Berkeley Citizen, August 26, 2007
Berkeley, California

You requested that I interpret ambient air quality monitoring data obtained from May, June, July, and August 2007, in the vicinity of the Pacific Steel Casting (PSC) facility in West Berkeley.  The data you obtained reveals unsafe ambient air levels of manganese and nickel.  Please see the attached spreadsheet.

In particular, manganese levels at 700 block of Gilman Street were 4-5 times the World Health Organization’s guideline value for this contaminant; nickel levels at this location were 180-220 times the U.S. EPA reference concentration for this contaminant.  Manganese levels at 600 block of Gilman Street and 1300 block of 3rd Street were 10-20 times the World Health Organization’s guideline value for this contaminant; nickel levels at these locations were up to 330 times the U.S. EPA reference concentration for this contaminant. 

All the above-mentioned levels of manganese and nickel also exceed the less stringent Chronic Reference Exposure Levels for these contaminants established by the California Office of Environmental Heath Hazard Assessment (OEHHA). The data set we have involves multiple 24-hour samples taken several weeks or months apart.  That allows us to draw a much stronger inference that the 24-hour samples are representative of long-term conditions. The onus is on the company and/or the regulators to show that the 24-hour samples in the data set are not representative of long-term conditions. 

There are several data suggesting that PSC is the source of these excessive levels of contaminants. 

First, PSC is known to emit manganese and nickel: 691.3 pounds of manganese and 55.8 pounds of nickel in 2005 according to government agency data.  At the locations where monitoring found excessive levels of both manganese and nickel, manganese levels exceeded nickel levels similar to PSC’s emissions of these contaminants.

Second, the California Air Resources Board banned the use of manganese additives in gasoline in 1976.  It is highly unlikely that, more than 30 years later, appreciable levels of manganese are being re-suspended by vehicle traffic.

Third, manganese and nickel levels were highest at locations closest to and downwind from the PSC facility.   The highest levels of manganese and nickel were obtained approximately one-tenth of a mile NE of PSC (the closest of all the sampling locations) at a time when prevailing winds were generally towards this location from PSC.  In contrast, the lowest levels of manganese and nickel were obtained at 160 University Avenue, approximately 1.1 miles S-SW of PSC (the furthest of all the sampling locations) at a time when prevailing winds were generally from this location towards PSC.

I hope this is helpful in your use of this data.

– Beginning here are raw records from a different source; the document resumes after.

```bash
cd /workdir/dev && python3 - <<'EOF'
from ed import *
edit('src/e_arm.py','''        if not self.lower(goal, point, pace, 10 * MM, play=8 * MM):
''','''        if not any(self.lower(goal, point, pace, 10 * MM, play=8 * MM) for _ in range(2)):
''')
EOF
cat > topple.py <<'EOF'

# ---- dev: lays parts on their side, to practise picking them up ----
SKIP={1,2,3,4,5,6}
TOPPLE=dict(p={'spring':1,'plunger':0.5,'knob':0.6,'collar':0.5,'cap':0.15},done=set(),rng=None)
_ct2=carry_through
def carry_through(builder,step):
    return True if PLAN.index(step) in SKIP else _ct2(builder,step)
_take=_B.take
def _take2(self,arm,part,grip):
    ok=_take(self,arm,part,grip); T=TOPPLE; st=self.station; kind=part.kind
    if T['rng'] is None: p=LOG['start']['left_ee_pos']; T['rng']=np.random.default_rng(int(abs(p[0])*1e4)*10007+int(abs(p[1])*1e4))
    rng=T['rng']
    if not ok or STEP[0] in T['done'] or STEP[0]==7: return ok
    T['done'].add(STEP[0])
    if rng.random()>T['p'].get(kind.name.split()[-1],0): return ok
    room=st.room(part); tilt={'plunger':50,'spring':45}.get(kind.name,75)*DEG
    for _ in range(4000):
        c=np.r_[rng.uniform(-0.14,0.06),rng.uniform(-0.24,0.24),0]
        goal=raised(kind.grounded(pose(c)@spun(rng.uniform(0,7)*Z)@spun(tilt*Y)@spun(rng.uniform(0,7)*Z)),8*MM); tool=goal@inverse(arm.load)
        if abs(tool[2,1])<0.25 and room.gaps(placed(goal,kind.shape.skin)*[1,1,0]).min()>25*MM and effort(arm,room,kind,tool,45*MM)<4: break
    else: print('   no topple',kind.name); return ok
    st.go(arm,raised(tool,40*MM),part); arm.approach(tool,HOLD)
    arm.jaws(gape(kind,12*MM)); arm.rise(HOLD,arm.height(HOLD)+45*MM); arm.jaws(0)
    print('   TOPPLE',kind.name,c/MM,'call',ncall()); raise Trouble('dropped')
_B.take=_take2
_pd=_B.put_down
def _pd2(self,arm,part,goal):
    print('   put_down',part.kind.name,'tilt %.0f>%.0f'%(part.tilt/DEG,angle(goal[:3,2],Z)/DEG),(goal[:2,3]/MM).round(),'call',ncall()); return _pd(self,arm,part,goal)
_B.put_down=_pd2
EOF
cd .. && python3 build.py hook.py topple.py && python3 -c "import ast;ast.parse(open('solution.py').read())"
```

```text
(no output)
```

Ambient Air Monitoring Data Comments OCTOBER !8, 2007
Mark Cherniak, Ph.D. Science for Citizens

Berkeley Citizen, October 18, 2007
Berkeley, California

You requested that I interpret new ambient air quality monitoring data obtained in August and September 2007 in the vicinity of the Pacific Steel Casting (PSC) facility in West Berkeley.  The data you obtained reveals unsafe ambient air levels of manganese and nickel.  Please see the attached spreadsheet, which summarizes new and previously obtained data.  Please read this letter in conjunction with my letter of August 26th, 2007, which summarizes the previously obtained data.

In brief, the new data continue the trend apparent in the previously obtained data of manganese and nickel levels that are excessive at locations in relatively close proximity to the PSC facility.  As indicated by red boxes, six of the seven new manganese measurements exceed the U.S. EPA reference concentration of 0.05 mg/m3.  Three of the seven new nickel measurements exceed the WHO guideline value for nickel of 0.00038 mg/m3.

Furthermore, the totality of the data is now more indicative of long-term (chronic) exposures in the vicinity of the PSC facility.  Since you first began collecting data in May 2007 and up until the early September 2007 (twenty measurements spanning a period of three-and-a-half months), manganese levels at locations within 0.5 miles of the PSC facility have averaged 0.21 mg/m3 – above the California Office of Environmental Health Hazard Assessment’s (OEHHA) chronic inhalation Reference Exposure Level for manganese of 0.20 mg/m3.  It is possible that persons living within this distance from the PSC facility have increased risk of health effects associated with chronic exposure to manganese, including impairment of neurobehavioural function as identified by the OEHHA.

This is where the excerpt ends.